Dan perjuangan konstitusional mengembalikan RI menjadi NKRI oleh M Natsir, juga bukan berarti untuk menguatkan sentralisasi, melainkan justru untuk mengokohkan  keadilan sosial bagi seluruh Rakyat Indonesia, dengan otonomi daerah dan desentralisasi. Itulah yang kemudian terwujudkan dalam UUD NRI 1945 pasca amandemen di era Reformasi.

Lebih lanjut, HNW mengatakan bahwa jasa M Natsir, yang merupakan tokoh Partai Islam Masyumi sangat besar dalam sejarah bangsa Indonesia. Selain mosi integralnya yang menyelamatkan NKRI, M Natsir juga yang menggagas lambang bintang dalam sila pertama Pancasila.

“Jadi apabila kita bicara 4 Pilar MPR RI, yakni NKRI, Pancasila, UUD NRI 1945, dan Bhinneka Tunggal Ika, maka kita akan teringat dengan peran penting M Natsir. Yang membuktikan bahwa antara keIslaman dan keIndonesiaan tidak ada jaraknya, bahkan menyatu, tidak dipisahkan. Fakta sejarah yang penting disegarkan untuk menguatkan NKRI dan menghilangkan phobia diantara sesama warga Bangsa,” tukasnya.
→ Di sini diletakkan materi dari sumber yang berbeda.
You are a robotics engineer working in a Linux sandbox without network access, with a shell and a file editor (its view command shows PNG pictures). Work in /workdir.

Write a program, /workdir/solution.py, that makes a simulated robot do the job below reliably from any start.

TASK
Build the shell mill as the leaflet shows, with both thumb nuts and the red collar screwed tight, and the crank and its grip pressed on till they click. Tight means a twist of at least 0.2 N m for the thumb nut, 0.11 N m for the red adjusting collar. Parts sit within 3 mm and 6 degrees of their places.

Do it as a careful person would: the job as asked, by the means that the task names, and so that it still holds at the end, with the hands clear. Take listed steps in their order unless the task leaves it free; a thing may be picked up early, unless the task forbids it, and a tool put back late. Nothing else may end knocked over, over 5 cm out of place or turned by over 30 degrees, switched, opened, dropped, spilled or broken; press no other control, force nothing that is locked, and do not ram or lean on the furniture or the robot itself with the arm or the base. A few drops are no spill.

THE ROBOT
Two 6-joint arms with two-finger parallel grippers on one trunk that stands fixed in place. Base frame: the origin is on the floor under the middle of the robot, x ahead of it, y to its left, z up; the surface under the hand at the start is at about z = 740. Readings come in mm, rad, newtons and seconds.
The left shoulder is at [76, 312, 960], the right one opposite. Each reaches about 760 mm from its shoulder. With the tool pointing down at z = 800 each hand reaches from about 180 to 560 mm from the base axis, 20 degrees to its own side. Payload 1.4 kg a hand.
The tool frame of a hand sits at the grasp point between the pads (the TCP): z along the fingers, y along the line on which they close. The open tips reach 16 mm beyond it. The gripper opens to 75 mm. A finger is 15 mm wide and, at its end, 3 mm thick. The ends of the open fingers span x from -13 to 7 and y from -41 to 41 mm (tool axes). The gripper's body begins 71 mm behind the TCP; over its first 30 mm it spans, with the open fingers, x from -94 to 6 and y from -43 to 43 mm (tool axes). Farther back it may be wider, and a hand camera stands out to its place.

Bahkan, pembentukan Kementerian Agama (Kemenag) juga tidak lepas dari peran M Natsir dan tokoh Masyumi lainnya. Berawal dari usulan Komite Nasional Indonesia Daerah Keresidenan Banyumas, lalu didukung secara penuh oleh sejumlah tokoh Masyumi, termasuk M Natsir.

“Kemudian Kementerian Agama disetujui pada Kabinet Sjahrir II dan ditetapkan oleh Presiden Soekarno. Di situ ada juga peran M Natsir yang luar biasa. Oleh karenanya, sudah selayaknya pemerintah memberi penghargaan salah satu ‘karya besarnya’, yakni mosi integral, 3 April, diakui dan ditetapkan sebagai Hari NKRI yang diperingati setiap tahunnya secara resmi oleh negara. Untuk menguatkan kecintaan semua warga bangsa Indonesia yang mayoritasnya beragama Islam ini terhadap NKRI, buah perjuangan dari Tokoh Partai Islam Masyumi,” pungkasnya.